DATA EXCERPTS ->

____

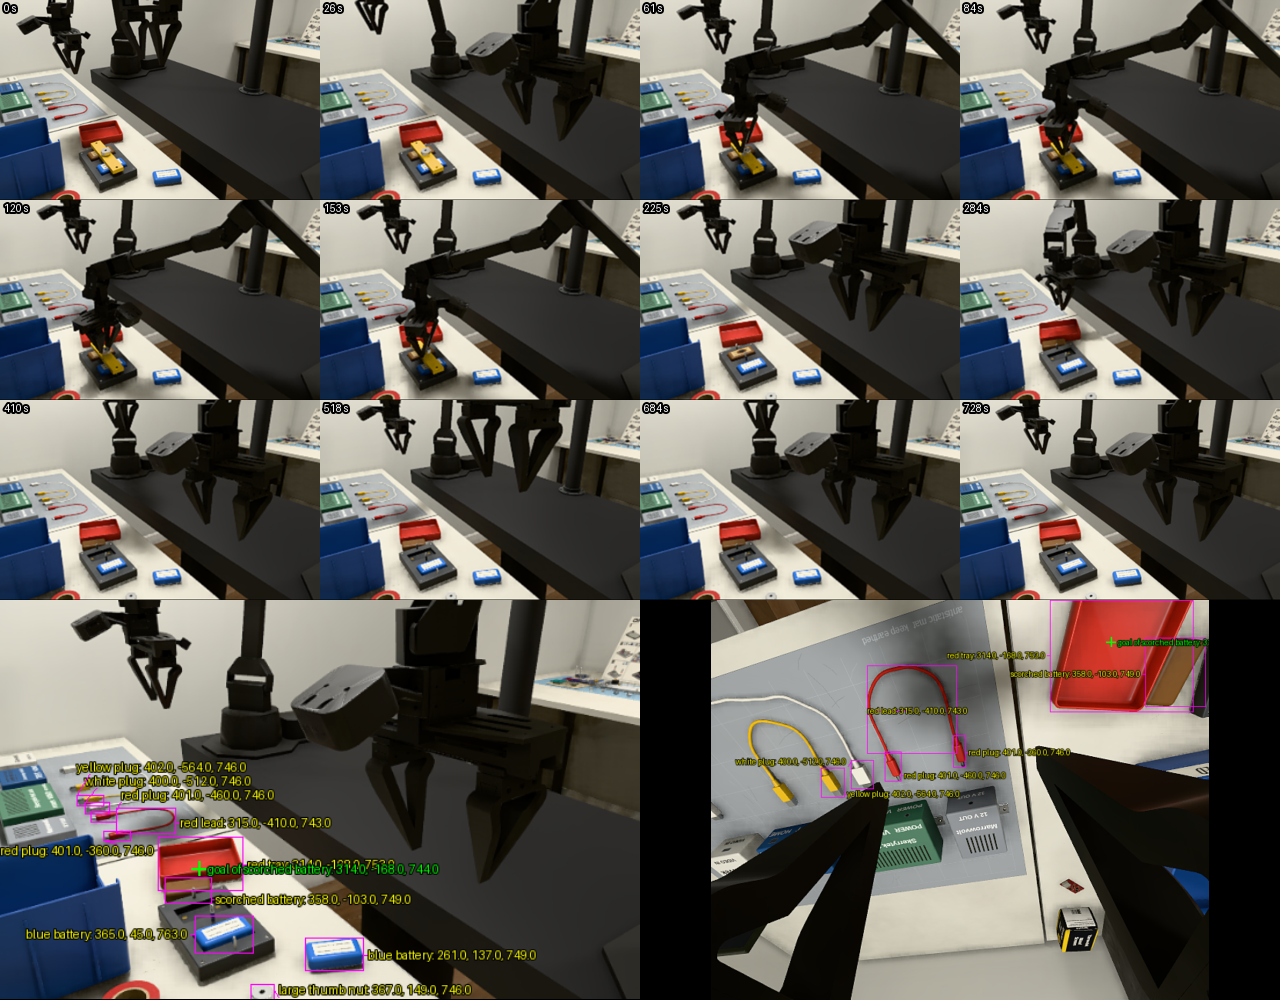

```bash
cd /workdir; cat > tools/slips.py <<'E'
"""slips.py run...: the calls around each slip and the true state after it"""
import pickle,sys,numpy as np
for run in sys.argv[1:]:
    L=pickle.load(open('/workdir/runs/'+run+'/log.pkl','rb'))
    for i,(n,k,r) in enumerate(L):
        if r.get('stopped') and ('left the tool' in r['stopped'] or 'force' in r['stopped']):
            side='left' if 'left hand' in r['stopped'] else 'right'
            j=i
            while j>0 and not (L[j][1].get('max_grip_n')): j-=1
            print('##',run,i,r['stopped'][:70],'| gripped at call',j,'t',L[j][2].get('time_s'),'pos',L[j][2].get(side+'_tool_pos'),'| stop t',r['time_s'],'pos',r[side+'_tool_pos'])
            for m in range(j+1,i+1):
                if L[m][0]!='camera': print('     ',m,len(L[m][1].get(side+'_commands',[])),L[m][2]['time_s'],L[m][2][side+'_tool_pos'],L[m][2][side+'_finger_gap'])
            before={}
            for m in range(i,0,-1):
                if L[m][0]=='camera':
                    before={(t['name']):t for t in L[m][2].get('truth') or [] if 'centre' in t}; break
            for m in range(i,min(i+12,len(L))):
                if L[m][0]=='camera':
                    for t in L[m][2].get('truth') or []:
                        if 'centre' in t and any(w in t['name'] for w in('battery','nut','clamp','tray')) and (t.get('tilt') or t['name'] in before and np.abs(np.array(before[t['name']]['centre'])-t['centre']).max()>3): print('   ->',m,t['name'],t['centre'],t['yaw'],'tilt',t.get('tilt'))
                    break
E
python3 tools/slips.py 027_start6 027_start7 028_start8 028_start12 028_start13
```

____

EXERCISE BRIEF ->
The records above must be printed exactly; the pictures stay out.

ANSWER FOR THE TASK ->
```bash
cd /workdir; cat > tools/slips.py <<'E'
"""slips.py run...: the calls around each slip and the true state after it"""
import pickle,sys,numpy as np
for run in sys.argv[1:]:
    L=pickle.load(open('/workdir/runs/'+run+'/log.pkl','rb'))
    for i,(n,k,r) in enumerate(L):
        if r.get('stopped') and ('left the tool' in r['stopped'] or 'force' in r['stopped']):
            side='left' if 'left hand' in r['stopped'] else 'right'
            j=i
            while j>0 and not (L[j][1].get('max_grip_n')): j-=1
            print('##',run,i,r['stopped'][:70],'| gripped at call',j,'t',L[j][2].get('time_s'),'pos',L[j][2].get(side+'_tool_pos'),'| stop t',r['time_s'],'pos',r[side+'_tool_pos'])
            for m in range(j+1,i+1):
                if L[m][0]!='camera': print('     ',m,len(L[m][1].get(side+'_commands',[])),L[m][2]['time_s'],L[m][2][side+'_tool_pos'],L[m][2][side+'_finger_gap'])
            before={}
            for m in range(i,0,-1):
                if L[m][0]=='camera':
                    before={(t['name']):t for t in L[m][2].get('truth') or [] if 'centre' in t}; break
            for m in range(i,min(i+12,len(L))):
                if L[m][0]=='camera':
                    for t in L[m][2].get('truth') or []:
                        if 'centre' in t and any(w in t['name'] for w in('battery','nut','clamp','tray')) and (t.get('tilt') or t['name'] in before and np.abs(np.array(before[t['name']]['centre'])-t['centre']).max()>3): print('   ->',m,t['name'],t['centre'],t['yaw'],'tilt',t.get('tilt'))
                    break
E
python3 tools/slips.py 027_start6 027_start7 028_start8 028_start12 028_start13
```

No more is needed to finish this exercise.